Алексей Небыков, быть может, сам того не сознавая, работает сейчас в литературе над созданием нового мифа. Собственного мифа, одной ногой стоящего в искусстве, в культуре как таковой, а точнее, в ее фрагменте — в литературе, а значит, в феноменологии авторства, личного творчества, — а другою — в общей великой совокупности мировых мифов, чаще всего связанных не с высокоторжественной, лучистой картиной Дантова Рая, сколько с колоритом Дантова Ада — подземным, огненным, полным неведомого и невысказанного страдания.

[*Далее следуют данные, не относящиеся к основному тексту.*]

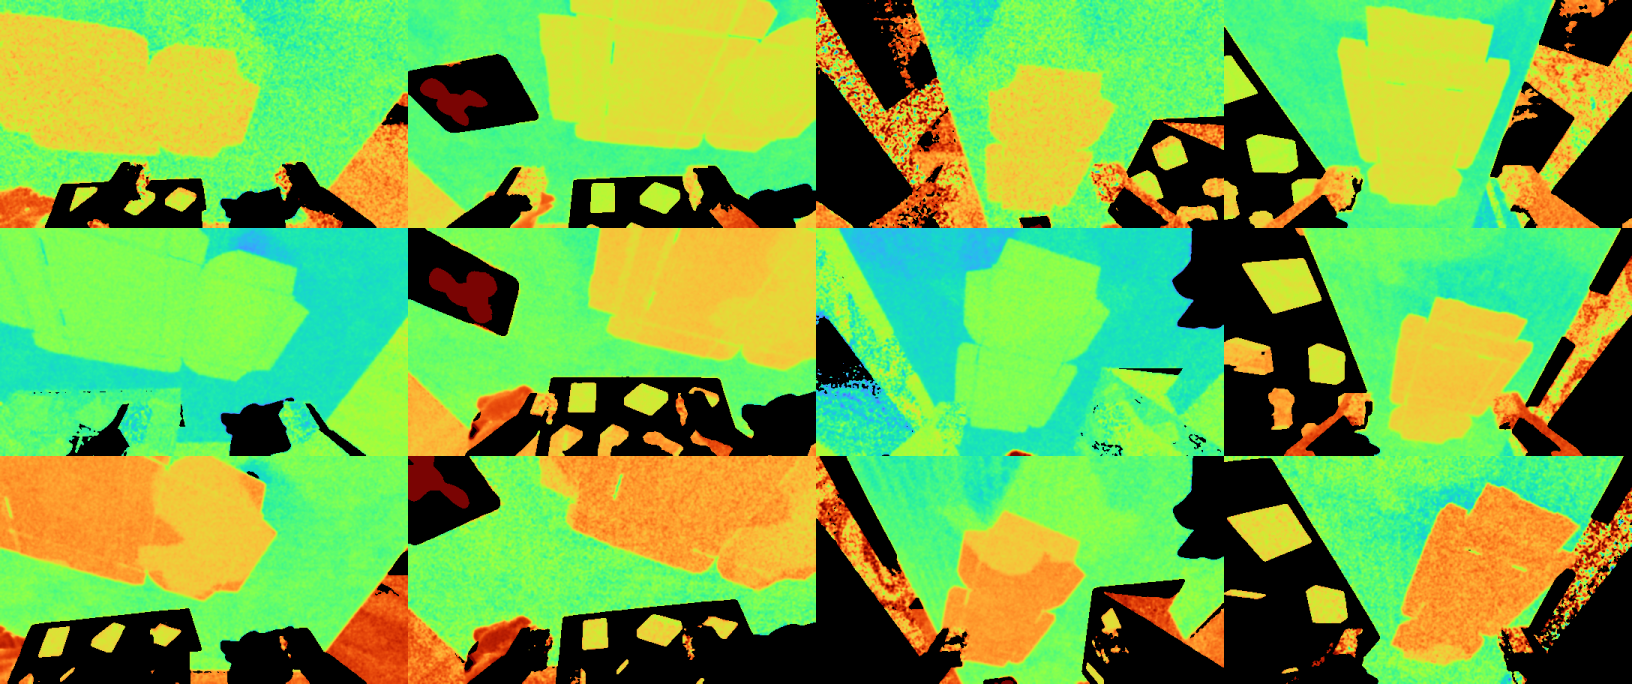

Если следовать схемам архаического мироздания, бытовавшим в истории разных народов Земли, в разных древних культурах, мы увидим там трехслойное мироустройство: Мир Верхний, небеса, Мир Средний (Земля, реальность, существование здесь и сейчас) и Мир Нижний, подземный, хтонический. Иномирие рассматривалось и толковалось не только (и не столько) как первобытный Райский Сад, а прежде всего как хтоническое начало: из земли все рождалось, прорастало, росло, созревало, потом на земле умирало и в землю же уходило. Античный миф о Персефоне (Коре) не лишен ориентации на продолжение жизни в незнаемом подземье, не только на подземный ужас и подземную тотальную смерть.

Поэтому в подзаголовке книги Алексея Небыкова — «Русский хтонический рассказ» — надлежит прочитывать не вектор, направленный на «голливудский ужастик», а обращение к невероятно древним традициям: хтоническая мифология, мифология древнейшего архетипа — Жизнь-Смерть — вот та основа, та почва, на которой возрастают все эти удивительные рассказы автора, эта проза, внутри которой спрятана тревожащая нас архаическая музыка, забытые фольклорные смыслы, обращение к первозданной магии: когда человек ощущал себя частью Природы гораздо интенсивнее, чем сейчас, он мог хотя и с содроганием, но прямо и смело, широко открыв глаза, смотреть в ту пропасть, куда мы теперь не заглядываем: забыли, боимся, не хотим.

Алексей Небыков в своих рассказах возвращает нам эту древнюю воинскую храбрость.

Но, находясь в другом времени, имея за плечами все мыслимые и немыслимые культурные временные слои, он вынужден строить, выстраивать — в каждом конкретном случае-сюжете — свой собственный миф, и счастье, если внутренне, символически и образно, авторский миф соприкасается с праотеческим, праматеринским, пра-земным, общевременным.

«(...) Сила дикая вдруг отпустила его, вернула шее привычное положение. Тоео повалился на колени, а госпожа захрипела:

— Увлечение непостоянно, хочется навсегда...

— Любовь есть то, что ты любишь, — шептал в ответ Тоео. — Не то, что любит тебя. Это и есть навсегда. Силу страдания, чувства, их часы продолжаем мы сами. Вещи желанные, вообразимые бесценны своей недостижимостью, хрупкостью своей, истечением, памятью. Чувство разочарования порою сметает нас ярче любых счастливых дней. Никто не может нам запретить любить. И в этом чудо жизни.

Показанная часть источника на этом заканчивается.